United States District Court, D. Arizona

December 19, 2016

Tohono O'odham Nation, Plaintiff,
v.
Douglas A. Ducey, et al., Defendants.

          ORDER

          David G. Campbell United States District Judge

         In May 2013, this Court ruled that the 2003 Gaming Compact between the State of Arizona and the Tohono O'odham Nation (the “Compact”) did not prohibit the Nation from building a new casino in the Phoenix metropolitan area. Arizona v. Tohono O'odham Nation, 944 F.Supp.2d 748 (D. Ariz. 2013). Subsequently, the Nation began constructing a casino known as the West Valley Resort (“WVR”) in Glendale, Arizona, a suburb of Phoenix. In April 2015, while construction was ongoing, Daniel Bergin, Director of the Arizona Department of Gaming (“ADG”), wrote a letter to the Nation alleging that the Nation engaged in fraud during the formation of the Compact and asserting authority to withhold certification from the WVR's vendors and employees based on this conduct. In response, the Nation brought this lawsuit against the Arizona Governor and Attorney General, as well as Director Bergin, claiming that federal law preempts any state-law authority to withhold these certifications.

         The Court dismissed claims against the Governor and Attorney General, leaving Director Bergin as the sole Defendant. Doc. 82. The Director has asserted counterclaims against the Nation. Doc. 93. In an order dated March 30, 2016, the Court dismissed the Director's counterclaim for promissory estoppel, but left in place his counterclaims for fraudulent inducement and material misrepresentation. Doc. 127.

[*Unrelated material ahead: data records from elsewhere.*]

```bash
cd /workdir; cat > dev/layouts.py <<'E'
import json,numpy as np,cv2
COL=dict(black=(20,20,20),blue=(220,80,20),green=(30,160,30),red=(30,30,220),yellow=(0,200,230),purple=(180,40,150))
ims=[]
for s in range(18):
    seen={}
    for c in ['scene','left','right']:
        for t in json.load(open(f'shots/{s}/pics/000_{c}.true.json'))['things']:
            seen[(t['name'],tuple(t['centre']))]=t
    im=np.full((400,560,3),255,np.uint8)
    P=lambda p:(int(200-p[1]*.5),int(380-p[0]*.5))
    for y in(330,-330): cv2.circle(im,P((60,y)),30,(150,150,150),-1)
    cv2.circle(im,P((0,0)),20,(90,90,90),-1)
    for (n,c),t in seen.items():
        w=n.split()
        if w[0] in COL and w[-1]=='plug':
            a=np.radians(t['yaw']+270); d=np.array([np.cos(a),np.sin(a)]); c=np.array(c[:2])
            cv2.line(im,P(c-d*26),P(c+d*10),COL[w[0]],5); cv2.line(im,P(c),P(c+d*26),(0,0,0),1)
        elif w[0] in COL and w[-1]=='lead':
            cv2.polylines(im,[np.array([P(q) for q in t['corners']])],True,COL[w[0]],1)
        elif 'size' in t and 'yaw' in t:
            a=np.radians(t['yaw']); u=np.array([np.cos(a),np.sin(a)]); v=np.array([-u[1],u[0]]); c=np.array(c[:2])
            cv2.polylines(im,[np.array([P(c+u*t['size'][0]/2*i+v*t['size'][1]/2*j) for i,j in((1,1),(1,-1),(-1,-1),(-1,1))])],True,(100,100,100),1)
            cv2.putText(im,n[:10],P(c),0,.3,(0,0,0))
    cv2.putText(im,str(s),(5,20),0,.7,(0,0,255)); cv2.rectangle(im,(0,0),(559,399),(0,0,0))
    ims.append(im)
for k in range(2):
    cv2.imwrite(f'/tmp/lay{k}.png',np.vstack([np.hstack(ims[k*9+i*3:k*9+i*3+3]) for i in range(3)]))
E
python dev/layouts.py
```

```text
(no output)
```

         After completion of discovery, the Nation moved for summary judgment against the Director on the remaining counterclaims. Doc. 253. The Nation also seeks summary judgment on its preemption claim. Id. The Court heard oral argument on December 14, 2016. Ruling from the bench, the Court found that disputed issues of fact prevent summary judgment on several of the Nation's arguments: that the Nation had no definite plans to game in the Phoenix area before the Compact was signed, that the Nation made no actionable omissions, that the State did not actually or justifiably rely on any alleged misrepresentations or omissions in entering into the Compact, and that sovereign immunity bars the counterclaims. The Court took three of the Nation's arguments under advisement: that the State ratified the Compact after it learned of the alleged fraud and cannot now seek partial rescission, that the alleged misrepresentations and omissions were not made with the authority of the Nation, and that the Nation is entitled to summary judgment on preemption. This order will address those issues. The Court will also address the Nation's pending motion for spoliation sanctions. Doc. 251.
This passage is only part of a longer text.